Saturday, July 11, 2026

 “ROOSEVELT’S SECRET WAR: FDR and WORLD WAR II ESPIONAGE” by Joseph E. Persico (1) Foreword:

“…Few leaders have been better suited by nature and temperament for the anomalies of secret warfare than FDR. ‘You know I am a juggler, and I never let my right hand know what my left hand does,’ he once confessed. ‘I may be entirely inconsistent, and furthermore I am perfectly willing to mislead and tell untruths if it will help me win the war’…His style of leadership bears out this admission. FDR compartmentalized information, misled associates, manipulated people, conducted intrigues, used private lines of communication, scattered responsibility, duplicated assignments, provoked rivalries, held all the cards while showing few…His behavior, which fascinated, puzzled, amazed and occasionally repelled people, parallels many of the qualities of an espionage chief… 'So you play the game the way it has been played over the years, and you play to win.’
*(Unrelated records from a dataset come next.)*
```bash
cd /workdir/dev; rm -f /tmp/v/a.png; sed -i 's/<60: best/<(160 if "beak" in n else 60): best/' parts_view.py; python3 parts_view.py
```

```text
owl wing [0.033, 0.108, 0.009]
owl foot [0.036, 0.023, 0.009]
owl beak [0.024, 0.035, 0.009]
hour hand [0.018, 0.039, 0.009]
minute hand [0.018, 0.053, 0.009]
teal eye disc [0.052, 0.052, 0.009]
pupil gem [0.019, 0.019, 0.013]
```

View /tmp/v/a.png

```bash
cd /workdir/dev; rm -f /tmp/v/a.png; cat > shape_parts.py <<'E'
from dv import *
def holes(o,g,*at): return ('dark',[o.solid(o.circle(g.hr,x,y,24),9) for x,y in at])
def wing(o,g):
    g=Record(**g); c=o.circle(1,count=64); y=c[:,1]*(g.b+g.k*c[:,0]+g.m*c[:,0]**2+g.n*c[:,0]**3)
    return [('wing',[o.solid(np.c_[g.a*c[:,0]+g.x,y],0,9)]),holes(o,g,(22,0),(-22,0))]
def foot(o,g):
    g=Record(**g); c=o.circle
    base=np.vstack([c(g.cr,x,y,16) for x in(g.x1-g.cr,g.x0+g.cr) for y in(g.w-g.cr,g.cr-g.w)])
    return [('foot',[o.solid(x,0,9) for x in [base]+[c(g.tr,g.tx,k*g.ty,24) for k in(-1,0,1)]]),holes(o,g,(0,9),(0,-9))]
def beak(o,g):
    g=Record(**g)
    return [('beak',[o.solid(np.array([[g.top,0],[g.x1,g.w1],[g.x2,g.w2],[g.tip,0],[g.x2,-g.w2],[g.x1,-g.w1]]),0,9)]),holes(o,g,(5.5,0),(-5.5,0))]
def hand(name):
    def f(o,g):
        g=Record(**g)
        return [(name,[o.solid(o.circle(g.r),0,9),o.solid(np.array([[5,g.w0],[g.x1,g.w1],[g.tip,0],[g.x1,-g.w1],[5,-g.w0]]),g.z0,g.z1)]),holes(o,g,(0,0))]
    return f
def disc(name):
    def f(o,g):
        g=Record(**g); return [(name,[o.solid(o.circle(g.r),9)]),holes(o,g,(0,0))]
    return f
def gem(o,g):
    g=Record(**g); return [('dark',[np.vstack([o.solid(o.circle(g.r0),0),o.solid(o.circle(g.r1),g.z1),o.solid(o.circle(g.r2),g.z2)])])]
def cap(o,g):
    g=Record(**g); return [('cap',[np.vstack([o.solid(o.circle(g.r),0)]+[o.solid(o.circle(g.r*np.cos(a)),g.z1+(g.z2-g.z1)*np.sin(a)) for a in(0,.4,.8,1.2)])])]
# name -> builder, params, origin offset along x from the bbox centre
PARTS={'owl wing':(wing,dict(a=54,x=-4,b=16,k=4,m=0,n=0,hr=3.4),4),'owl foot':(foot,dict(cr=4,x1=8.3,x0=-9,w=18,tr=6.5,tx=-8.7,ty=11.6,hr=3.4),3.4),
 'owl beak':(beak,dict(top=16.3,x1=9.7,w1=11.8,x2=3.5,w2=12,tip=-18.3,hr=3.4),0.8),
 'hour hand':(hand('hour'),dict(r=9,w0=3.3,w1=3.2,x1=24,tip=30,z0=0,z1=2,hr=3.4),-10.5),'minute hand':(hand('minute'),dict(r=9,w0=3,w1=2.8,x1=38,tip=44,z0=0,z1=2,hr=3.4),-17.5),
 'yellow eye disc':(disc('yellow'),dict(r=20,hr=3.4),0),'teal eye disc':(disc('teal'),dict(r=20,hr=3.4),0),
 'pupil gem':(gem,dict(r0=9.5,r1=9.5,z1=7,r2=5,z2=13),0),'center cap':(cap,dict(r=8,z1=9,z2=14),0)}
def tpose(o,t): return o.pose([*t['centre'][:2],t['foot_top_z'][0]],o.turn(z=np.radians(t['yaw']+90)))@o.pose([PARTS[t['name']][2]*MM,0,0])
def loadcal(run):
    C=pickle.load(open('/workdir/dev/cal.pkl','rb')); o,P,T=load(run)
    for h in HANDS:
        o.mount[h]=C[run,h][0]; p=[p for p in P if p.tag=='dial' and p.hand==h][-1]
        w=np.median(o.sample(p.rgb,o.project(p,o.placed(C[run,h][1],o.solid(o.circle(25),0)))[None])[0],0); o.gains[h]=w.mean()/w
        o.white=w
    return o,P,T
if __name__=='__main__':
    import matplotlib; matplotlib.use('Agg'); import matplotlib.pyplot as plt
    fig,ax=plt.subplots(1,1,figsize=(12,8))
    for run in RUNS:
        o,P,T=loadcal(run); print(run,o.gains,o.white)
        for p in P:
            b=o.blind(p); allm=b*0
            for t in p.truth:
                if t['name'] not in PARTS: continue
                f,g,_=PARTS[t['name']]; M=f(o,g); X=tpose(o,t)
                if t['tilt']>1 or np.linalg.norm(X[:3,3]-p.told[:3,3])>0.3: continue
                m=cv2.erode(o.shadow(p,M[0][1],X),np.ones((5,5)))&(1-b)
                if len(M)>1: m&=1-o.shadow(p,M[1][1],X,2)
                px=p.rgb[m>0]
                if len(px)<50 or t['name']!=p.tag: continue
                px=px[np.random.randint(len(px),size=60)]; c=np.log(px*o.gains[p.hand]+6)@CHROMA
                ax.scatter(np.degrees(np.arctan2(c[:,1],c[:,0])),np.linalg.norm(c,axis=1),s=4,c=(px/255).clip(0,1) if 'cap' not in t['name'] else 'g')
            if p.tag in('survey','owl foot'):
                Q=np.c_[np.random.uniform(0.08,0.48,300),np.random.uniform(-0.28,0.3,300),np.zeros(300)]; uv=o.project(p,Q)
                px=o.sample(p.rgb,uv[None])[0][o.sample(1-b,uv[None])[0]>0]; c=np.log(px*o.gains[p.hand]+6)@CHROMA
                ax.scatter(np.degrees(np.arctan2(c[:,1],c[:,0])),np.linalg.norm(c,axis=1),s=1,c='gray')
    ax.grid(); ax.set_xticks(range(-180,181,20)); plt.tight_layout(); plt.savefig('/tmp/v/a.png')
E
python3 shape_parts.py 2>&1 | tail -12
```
“Still, the President took almost childish delight in subterfuge for its own sake…He deliberately concealed the processes of his mind. His vice president Henry Wallace concluded that the only certainty in dealing with the man was the uncertainty of ‘what went on in FDR’s head’… His inscrutable nature found full play when America went to war. The man with the instincts of spy master now had a war in which to indulge his attraction to the clandestine” (1, xii).


Comment: Compartmentalization (into hidden alternate personality states) is the essence of multiple personality, but it may be an asset, not a mental disorder, in a high-functioning person.


1. Joseph E. Persico. Roosevelt’s Secret War (FDR and World War II Espionage). New York, Random House Trade Paperbacks, 2002.